Andava com as mãos dentro dos bolsos, os ombros encolhidos, expressão confusa no rosto - não fazia idéia de onde estava. Parou e ficou vendo a própria respiração condensar-se, cruzando os braços para tentar afastar o frio. Foi aí que ouviu um barulho, um leve ruído de coisas se chocando.Apurou os ouvidos e olhou em volta.
À sua esquerda viu um homem sentado. Trazia nas mãos um objeto cilíndrico que ele olhava como uma luneta. O barulho vinha dele, de cada vez que o tal homem girava o artefato nas mãos, sem tirá-lo do olho. Chegando mais perto, ia perguntar o que era aquilo e onde estava quando uma voz feminina lhe falou.
"É um caleidoscópio."
Sobressaltado com a súbita aparição, abriu a boca pra falar mas não conseguiu.
"Um dia, ele olhou no caleidoscópio a imagem mais bonita de toda a sua vida. Emocionado, tremeu as mãos. A imagem se desfez em outra, diante dos seus olhos.Agora ele está aí... em busca da tal imagem."

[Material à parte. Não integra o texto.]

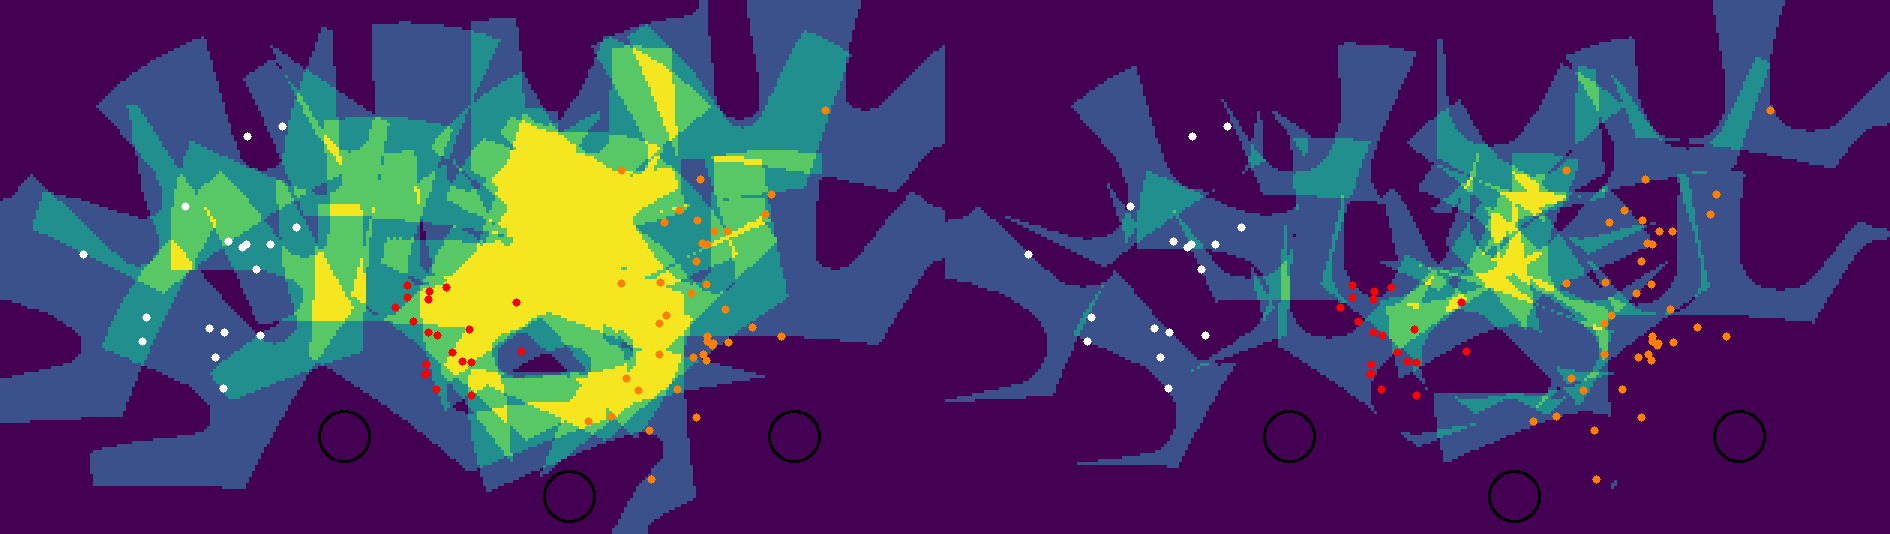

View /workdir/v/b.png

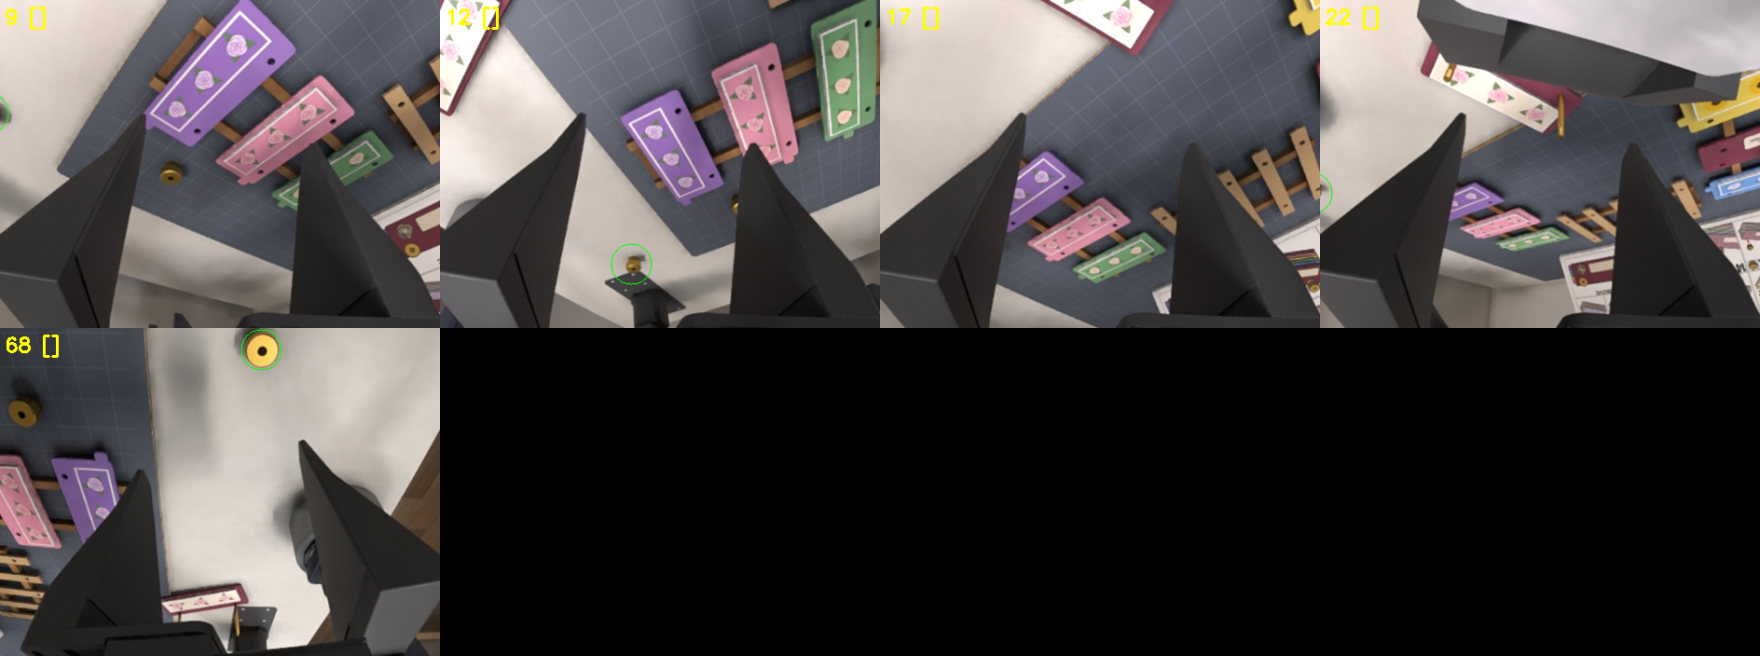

Ele olhou para o homem que estava sentado:o cansaço pesava-lhe nas costas e nos vincos do rosto. Voltou a atenção para o caleidoscópio. Percebeu uma minúscula fenda na madeira, por onde escapavam pequenos fragmentos coloridos de alguma coisa.
"Sim, o caleidoscópio tem uma fenda.Mas ele não percebeu ainda, pois não o tira dos olhos. E sim, ele nunca vai reencontrar a imagem. O caleidoscópio está incompleto.Mas ele não percebe. Não enxerga a diferença nos padrões das imagens. Não percebe a ausência de alguns tons. Só tem na mente aquele único quadro.Idéias fixas...às vezes são um baita problema."
Ele ajoelhou-se ao lado do homem e estendeu a mão para tocar-lhe o ombro.
"Você não pode fazer nada a respeito. Ele nem ao menos sentirá seu toque. A vida dele agora pertence a esse cárcere: o caleidoscópio incompleto. Agora levanta e acorda desse sonho. Sou sua consciência e asseguro: esse homem está perdido. Vá."
Abriu os olhos e abafou o grito com o travesseiro.Ele era o homem do caleidoscópio.